I don’t turn around. ‘Stay,’ I say in a voice I barely recognise. I don’t like being alone with Cam now. But I can’t leave him. I need to watch over him until they take him from here. From me.
Hugh doesn’t speak unless spoken to, but his strong presence in the room is such a comfort. I say something about needing to start calling people and he tells me we’ll get to that soon, it’s okay just to sit here with Cam for a while.
I’m instantly terrified to go home to an empty house. I don’t know what to do about anything. ‘Do I call in and wake Charlie up or tell him tomorrow?’
‘Let him sleep. Look after yourself tonight and get your bearings.’
My bearings? There can be no bearings in a life without my husband.

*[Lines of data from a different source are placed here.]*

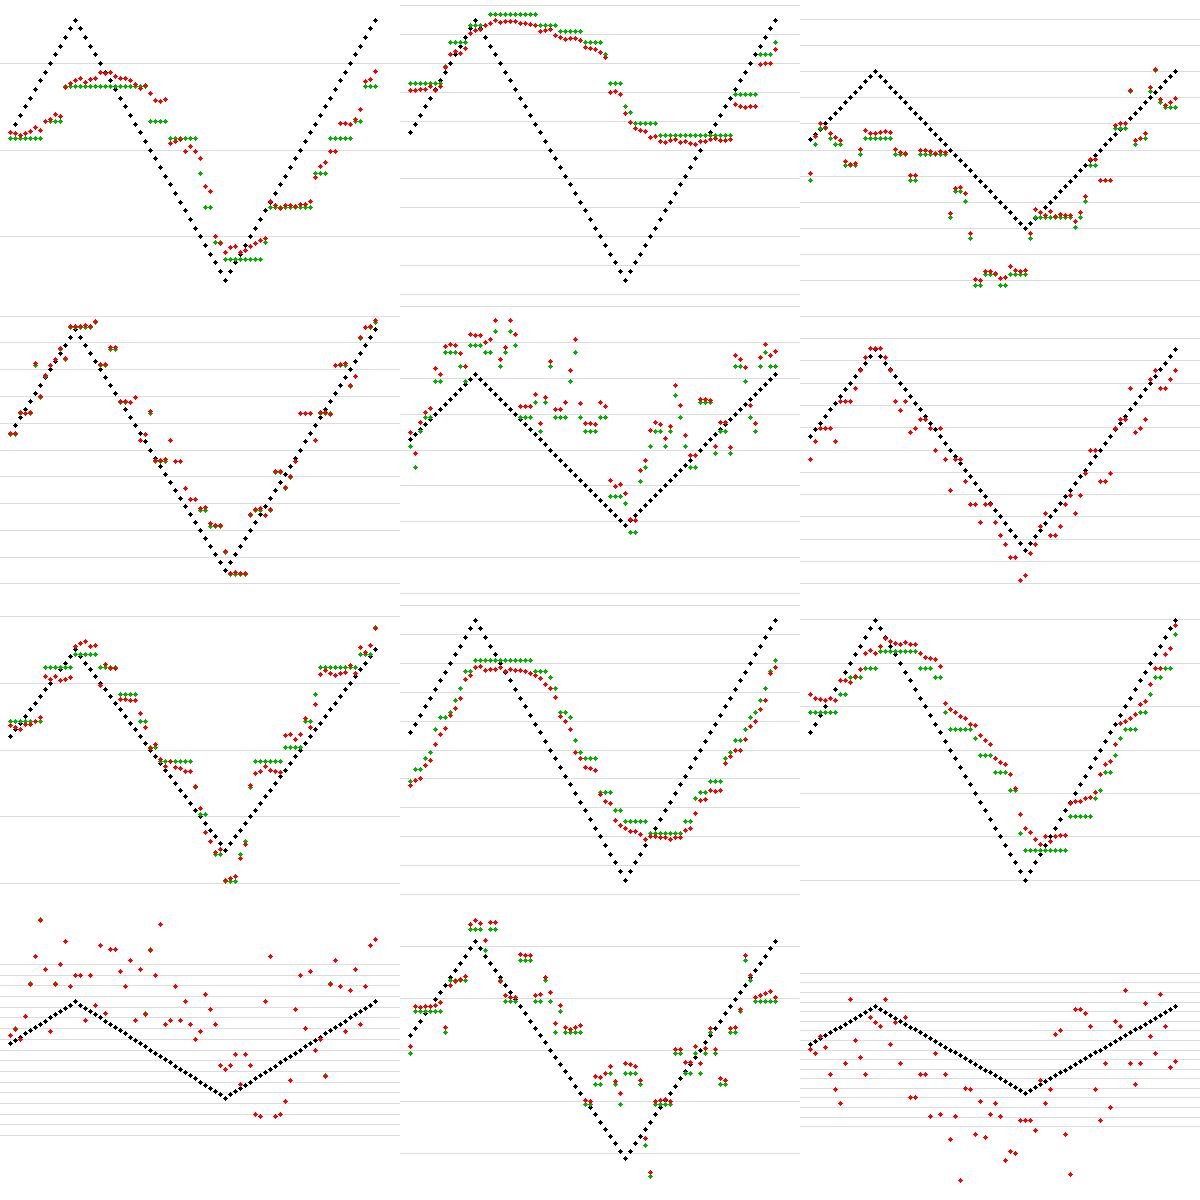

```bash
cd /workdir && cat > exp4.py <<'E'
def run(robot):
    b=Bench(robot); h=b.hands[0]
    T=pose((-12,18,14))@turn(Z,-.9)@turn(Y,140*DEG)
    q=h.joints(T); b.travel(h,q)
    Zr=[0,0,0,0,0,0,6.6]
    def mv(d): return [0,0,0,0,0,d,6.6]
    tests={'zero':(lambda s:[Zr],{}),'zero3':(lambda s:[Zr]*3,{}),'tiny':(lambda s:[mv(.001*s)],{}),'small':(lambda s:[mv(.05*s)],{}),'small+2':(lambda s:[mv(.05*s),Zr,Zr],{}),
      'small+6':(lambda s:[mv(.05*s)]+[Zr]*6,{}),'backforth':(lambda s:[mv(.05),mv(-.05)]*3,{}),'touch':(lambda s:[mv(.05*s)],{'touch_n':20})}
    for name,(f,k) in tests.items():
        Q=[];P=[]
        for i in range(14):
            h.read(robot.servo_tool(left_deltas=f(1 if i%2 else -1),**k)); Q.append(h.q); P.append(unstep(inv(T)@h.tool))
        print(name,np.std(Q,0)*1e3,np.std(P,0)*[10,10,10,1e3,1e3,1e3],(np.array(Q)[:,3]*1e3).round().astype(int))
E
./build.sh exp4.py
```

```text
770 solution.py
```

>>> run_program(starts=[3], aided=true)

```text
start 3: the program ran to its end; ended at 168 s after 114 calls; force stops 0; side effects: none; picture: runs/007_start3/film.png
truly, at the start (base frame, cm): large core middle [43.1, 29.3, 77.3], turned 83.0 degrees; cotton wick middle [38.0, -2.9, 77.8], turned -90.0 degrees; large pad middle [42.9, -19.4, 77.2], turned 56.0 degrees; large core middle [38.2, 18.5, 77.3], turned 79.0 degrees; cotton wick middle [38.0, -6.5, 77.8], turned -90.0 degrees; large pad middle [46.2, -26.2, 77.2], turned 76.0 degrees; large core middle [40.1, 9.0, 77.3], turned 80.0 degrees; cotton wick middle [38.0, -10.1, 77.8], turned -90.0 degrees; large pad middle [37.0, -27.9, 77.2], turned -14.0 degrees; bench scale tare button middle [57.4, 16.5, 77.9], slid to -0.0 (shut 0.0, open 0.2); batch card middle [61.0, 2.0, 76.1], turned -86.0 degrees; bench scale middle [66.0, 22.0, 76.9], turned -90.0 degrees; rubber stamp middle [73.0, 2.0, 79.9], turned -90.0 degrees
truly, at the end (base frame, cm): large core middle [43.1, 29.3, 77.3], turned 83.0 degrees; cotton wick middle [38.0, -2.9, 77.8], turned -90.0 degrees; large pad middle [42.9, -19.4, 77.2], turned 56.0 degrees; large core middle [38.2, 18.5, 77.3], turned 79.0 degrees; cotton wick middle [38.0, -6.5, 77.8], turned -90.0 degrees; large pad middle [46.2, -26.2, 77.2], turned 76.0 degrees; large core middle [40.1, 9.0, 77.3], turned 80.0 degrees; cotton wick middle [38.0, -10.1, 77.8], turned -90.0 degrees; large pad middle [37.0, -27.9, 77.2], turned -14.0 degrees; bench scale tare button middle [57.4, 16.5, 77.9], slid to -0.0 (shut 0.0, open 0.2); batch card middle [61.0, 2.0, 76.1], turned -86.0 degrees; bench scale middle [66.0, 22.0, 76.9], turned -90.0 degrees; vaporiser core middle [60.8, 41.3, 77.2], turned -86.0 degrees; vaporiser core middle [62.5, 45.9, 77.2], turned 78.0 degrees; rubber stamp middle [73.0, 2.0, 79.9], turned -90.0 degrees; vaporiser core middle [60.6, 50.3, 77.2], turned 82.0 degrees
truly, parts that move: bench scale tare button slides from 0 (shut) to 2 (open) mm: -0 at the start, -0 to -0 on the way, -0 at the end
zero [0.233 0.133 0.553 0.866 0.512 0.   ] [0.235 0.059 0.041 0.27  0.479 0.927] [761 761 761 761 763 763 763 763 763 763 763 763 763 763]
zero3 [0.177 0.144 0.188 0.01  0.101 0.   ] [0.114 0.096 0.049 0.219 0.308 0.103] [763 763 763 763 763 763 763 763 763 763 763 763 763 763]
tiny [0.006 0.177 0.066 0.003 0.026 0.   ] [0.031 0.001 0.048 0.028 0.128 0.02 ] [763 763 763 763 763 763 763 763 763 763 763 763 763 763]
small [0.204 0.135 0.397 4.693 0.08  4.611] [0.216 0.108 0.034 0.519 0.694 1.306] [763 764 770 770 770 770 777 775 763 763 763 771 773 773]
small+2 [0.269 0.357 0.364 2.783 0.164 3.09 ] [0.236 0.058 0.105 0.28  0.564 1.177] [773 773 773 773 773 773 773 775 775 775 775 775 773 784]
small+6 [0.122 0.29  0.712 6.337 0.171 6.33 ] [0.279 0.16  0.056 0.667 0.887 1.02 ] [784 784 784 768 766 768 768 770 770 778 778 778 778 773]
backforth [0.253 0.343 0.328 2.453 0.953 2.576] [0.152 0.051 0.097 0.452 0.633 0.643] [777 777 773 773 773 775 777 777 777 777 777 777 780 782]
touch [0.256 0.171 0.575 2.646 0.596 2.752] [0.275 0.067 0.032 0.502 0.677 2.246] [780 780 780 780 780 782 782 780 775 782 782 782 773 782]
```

Charlie can have twelve more hours until his world is shattered. Twelve hours until his childhood innocence is ripped to pieces. Of course I’ve prepared him for this moment, as much as you can prepare a three-year-old, but I could never quite imagine us actually being here. There’s no rule book, and I desperately need one.
Grief is strange, when it happens in advance. Since Cam’s diagnosis two years ago, I’ve been processing this loss every day. I thought the time we had to accept it would make it easier. Sudden death must be so blindsiding in comparison. But now I’m here, I’m blindsided anyway, because I never truly believed this would unfold. Never stopped hoping for a miracle, even though we were so obviously not going to get one.
Hugh passes me a glass of water. He tells me grief can be dehydrating.
I can’t work out how he knows so much, but I do as he says and take the glass.
It strikes me that Cam will never need water again. He’ll never need pyjamas or sheets. Never a bed or a toothbrush or shaving gear. He’ll never drive. Never see the stars. Never anything. He is finished. Done. Gone. Full stop.
‘He’s never coming back,’ I whisper, finally appreciating what grief really is. This permanent ending of a person. The end of their story. The complete lack of their existence.